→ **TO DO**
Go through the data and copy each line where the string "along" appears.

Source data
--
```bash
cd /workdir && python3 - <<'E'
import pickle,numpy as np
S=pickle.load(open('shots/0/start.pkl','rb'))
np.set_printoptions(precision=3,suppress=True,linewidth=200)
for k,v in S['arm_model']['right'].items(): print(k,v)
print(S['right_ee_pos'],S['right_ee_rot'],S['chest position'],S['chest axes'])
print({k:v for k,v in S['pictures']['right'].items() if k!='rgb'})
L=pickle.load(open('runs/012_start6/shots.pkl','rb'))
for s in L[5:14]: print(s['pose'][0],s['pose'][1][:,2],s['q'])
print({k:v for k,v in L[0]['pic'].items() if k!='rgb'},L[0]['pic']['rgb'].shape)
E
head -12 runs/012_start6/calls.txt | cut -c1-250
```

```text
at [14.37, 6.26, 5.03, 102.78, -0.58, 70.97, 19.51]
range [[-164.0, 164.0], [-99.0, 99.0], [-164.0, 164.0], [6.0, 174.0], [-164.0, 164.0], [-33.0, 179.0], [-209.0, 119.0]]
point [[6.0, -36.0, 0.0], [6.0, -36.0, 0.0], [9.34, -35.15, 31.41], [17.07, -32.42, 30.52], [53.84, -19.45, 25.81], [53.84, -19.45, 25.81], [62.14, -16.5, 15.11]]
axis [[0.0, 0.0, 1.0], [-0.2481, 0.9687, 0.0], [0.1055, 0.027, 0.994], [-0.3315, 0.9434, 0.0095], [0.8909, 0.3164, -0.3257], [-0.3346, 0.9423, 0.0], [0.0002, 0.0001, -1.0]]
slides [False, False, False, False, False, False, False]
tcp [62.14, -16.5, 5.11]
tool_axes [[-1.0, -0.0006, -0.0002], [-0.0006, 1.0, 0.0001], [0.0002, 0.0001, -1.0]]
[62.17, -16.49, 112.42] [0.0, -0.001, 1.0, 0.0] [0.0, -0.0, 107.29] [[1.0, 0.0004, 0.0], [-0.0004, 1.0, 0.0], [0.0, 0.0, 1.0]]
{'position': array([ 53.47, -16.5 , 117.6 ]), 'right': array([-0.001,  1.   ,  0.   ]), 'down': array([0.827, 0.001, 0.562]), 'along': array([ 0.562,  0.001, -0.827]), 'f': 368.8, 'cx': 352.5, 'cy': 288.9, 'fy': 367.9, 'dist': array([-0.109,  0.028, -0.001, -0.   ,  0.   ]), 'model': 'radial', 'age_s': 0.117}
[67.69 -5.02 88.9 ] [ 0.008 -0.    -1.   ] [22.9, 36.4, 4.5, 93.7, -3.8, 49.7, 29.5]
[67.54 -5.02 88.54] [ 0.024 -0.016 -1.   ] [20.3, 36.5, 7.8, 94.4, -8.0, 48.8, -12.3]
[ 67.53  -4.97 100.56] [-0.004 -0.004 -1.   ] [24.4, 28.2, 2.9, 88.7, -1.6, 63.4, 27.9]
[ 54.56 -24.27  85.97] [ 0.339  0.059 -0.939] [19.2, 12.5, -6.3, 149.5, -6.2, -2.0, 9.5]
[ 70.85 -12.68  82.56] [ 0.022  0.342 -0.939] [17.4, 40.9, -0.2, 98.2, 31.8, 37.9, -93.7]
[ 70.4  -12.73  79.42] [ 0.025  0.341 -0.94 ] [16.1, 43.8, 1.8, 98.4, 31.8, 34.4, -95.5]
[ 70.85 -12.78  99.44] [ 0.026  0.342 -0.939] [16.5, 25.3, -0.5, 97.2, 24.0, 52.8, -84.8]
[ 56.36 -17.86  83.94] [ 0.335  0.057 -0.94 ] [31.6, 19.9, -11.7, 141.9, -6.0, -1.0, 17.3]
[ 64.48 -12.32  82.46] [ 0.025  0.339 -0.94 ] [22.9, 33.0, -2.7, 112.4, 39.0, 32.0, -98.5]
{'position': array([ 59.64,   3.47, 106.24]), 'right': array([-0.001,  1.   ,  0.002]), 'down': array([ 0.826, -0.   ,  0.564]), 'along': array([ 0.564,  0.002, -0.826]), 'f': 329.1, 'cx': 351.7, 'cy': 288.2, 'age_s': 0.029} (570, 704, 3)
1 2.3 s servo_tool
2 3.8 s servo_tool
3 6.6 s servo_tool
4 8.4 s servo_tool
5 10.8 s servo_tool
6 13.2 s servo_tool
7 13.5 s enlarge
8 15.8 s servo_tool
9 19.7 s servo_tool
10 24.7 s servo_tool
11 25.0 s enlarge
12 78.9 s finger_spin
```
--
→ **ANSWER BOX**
{'position': array([ 53.47, -16.5 , 117.6 ]), 'right': array([-0.001,  1.   ,  0.   ]), 'down': array([0.827, 0.001, 0.562]), 'along': array([ 0.562,  0.001, -0.827]), 'f': 368.8, 'cx': 352.5, 'cy': 288.9, 'fy': 367.9, 'dist': array([-0.109,  0.028, -0.001, -0.   ,  0.   ]), 'model': 'radial', 'age_s': 0.117}
{'position': array([ 59.64,   3.47, 106.24]), 'right': array([-0.001,  1.   ,  0.002]), 'down': array([ 0.826, -0.   ,  0.564]), 'along': array([ 0.564,  0.002, -0.826]), 'f': 329.1, 'cx': 351.7, 'cy': 288.2, 'age_s': 0.029} (570, 704, 3)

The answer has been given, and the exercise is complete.